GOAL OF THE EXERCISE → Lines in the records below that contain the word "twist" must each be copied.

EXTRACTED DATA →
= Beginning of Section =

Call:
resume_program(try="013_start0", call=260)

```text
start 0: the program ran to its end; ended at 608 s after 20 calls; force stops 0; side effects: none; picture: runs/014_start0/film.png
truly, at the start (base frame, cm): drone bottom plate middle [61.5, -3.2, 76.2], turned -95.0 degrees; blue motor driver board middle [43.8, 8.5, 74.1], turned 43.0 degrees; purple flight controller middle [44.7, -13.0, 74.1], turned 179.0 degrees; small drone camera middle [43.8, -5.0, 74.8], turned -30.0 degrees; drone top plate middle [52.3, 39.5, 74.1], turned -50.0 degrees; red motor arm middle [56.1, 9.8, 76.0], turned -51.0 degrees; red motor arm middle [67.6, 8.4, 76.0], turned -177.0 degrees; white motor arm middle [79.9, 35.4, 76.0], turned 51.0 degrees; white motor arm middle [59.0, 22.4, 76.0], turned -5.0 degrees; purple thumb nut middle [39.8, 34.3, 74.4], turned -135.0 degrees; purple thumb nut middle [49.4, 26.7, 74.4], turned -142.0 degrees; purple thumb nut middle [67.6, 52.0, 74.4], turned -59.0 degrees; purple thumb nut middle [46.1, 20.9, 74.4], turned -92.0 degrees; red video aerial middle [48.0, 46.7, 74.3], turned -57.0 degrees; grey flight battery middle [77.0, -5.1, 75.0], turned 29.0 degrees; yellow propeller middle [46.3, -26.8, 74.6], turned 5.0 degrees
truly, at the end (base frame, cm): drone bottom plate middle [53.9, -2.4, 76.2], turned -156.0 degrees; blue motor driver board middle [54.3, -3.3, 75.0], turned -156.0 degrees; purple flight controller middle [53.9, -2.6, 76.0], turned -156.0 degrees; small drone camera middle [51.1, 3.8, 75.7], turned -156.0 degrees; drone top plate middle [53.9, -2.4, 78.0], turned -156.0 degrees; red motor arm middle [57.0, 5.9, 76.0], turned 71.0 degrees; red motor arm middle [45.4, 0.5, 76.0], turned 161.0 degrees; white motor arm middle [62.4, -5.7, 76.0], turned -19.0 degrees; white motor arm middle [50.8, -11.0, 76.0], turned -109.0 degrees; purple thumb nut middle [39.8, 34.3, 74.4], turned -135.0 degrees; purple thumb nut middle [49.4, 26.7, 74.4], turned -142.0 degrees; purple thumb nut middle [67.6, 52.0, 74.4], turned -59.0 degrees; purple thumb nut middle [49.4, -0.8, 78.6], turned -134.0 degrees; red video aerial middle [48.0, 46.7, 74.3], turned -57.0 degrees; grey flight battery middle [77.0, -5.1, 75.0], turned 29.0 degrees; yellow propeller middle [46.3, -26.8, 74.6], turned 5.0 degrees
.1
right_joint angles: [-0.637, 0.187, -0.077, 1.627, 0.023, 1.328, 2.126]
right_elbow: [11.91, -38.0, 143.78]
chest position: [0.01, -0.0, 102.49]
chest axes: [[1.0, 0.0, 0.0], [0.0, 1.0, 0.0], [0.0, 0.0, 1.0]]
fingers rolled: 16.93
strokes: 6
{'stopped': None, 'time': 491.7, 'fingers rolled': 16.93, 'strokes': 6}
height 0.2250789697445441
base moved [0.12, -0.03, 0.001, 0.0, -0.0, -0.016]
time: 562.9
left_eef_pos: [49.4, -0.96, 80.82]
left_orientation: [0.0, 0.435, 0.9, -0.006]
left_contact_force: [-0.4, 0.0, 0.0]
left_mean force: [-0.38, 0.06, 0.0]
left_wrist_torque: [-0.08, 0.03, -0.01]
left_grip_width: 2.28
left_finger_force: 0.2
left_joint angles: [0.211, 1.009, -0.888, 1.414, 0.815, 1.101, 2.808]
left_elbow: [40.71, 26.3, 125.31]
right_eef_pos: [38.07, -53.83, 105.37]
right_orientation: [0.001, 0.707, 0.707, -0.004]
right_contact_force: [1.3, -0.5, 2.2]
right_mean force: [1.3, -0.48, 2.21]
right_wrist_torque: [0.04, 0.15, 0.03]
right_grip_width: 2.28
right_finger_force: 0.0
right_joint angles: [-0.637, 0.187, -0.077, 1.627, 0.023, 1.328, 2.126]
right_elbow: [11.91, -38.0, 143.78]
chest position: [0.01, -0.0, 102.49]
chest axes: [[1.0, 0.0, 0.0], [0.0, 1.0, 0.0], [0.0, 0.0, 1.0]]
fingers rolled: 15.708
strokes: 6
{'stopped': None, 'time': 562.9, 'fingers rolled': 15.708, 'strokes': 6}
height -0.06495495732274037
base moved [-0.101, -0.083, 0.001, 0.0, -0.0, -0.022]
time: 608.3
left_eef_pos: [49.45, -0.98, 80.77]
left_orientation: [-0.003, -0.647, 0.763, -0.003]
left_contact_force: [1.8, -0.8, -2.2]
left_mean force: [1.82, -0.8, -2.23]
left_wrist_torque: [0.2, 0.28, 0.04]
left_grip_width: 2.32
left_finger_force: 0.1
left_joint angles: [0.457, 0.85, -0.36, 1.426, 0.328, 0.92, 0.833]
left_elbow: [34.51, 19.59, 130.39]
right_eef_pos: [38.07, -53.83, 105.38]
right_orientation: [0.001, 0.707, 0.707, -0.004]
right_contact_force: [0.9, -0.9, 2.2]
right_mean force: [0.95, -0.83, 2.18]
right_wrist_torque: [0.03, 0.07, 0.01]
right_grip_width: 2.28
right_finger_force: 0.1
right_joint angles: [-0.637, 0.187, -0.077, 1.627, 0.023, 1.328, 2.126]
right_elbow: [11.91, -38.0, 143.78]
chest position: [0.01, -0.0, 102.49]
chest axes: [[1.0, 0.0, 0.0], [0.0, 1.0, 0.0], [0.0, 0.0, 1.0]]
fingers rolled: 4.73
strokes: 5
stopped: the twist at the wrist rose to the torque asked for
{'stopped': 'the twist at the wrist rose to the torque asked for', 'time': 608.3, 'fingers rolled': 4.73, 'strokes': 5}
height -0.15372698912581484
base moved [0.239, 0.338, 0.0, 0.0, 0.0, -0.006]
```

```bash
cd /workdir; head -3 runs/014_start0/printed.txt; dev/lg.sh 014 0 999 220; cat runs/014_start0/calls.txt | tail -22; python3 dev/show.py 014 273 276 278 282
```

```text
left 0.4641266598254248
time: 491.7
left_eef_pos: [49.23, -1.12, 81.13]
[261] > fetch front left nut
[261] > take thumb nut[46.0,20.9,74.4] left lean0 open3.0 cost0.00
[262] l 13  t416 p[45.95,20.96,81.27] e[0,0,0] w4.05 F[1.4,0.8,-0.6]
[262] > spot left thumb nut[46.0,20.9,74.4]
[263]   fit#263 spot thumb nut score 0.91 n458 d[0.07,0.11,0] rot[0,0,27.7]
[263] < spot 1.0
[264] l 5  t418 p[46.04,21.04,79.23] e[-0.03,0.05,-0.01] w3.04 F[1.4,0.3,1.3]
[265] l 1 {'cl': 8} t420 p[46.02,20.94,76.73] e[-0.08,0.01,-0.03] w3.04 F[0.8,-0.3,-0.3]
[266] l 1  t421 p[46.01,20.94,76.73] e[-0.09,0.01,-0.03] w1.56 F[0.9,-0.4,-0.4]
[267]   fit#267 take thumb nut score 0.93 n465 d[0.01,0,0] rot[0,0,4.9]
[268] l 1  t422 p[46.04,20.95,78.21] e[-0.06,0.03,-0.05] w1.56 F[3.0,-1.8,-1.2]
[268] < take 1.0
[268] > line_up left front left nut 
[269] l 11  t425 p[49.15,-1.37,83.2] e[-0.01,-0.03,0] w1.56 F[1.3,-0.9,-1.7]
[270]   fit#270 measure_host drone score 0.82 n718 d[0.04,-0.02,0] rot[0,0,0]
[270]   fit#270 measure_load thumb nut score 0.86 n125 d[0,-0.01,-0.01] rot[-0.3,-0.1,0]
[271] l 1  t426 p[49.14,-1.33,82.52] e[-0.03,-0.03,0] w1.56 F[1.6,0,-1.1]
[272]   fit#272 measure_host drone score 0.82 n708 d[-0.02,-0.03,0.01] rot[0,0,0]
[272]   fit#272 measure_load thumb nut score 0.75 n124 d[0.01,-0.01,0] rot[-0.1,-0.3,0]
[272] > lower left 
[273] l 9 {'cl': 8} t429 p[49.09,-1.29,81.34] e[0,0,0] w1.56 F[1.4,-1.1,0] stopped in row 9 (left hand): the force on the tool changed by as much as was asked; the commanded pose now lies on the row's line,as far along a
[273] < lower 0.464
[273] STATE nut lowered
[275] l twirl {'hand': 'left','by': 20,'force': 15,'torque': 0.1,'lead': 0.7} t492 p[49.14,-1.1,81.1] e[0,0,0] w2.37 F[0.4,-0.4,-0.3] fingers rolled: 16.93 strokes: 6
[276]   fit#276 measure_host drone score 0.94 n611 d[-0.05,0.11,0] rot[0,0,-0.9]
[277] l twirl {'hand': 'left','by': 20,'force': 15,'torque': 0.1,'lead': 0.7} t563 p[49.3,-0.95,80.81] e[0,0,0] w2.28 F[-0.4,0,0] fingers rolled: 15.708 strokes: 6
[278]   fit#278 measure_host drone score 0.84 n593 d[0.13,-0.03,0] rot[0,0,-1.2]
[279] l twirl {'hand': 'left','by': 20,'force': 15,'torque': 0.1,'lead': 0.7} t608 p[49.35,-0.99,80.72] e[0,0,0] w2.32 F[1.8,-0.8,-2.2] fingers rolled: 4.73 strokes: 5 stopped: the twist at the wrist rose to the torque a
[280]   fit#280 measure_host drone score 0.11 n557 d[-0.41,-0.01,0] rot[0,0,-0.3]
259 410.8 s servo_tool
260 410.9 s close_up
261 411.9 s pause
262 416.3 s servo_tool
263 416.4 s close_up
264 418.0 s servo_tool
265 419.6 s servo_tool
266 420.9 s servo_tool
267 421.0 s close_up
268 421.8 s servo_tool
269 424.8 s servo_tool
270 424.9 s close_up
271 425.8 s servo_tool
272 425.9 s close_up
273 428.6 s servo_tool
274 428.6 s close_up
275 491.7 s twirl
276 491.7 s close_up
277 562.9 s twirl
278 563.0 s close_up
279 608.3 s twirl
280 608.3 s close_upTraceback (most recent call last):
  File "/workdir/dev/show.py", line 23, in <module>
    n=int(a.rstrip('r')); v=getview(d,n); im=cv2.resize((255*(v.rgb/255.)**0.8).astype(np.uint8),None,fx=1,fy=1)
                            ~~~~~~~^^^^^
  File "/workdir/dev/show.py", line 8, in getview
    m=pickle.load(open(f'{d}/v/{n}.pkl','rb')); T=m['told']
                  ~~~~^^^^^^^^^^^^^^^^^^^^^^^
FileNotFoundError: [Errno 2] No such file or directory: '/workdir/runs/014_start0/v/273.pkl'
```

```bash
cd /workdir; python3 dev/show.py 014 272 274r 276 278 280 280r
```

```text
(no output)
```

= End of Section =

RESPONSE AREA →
stopped: the twist at the wrist rose to the torque asked for
{'stopped': 'the twist at the wrist rose to the torque asked for', 'time': 608.3, 'fingers rolled': 4.73, 'strokes': 5}
[279] l twirl {'hand': 'left','by': 20,'force': 15,'torque': 0.1,'lead': 0.7} t608 p[49.35,-0.99,80.72] e[0,0,0] w2.32 F[1.8,-0.8,-2.2] fingers rolled: 4.73 strokes: 5 stopped: the twist at the wrist rose to the torque a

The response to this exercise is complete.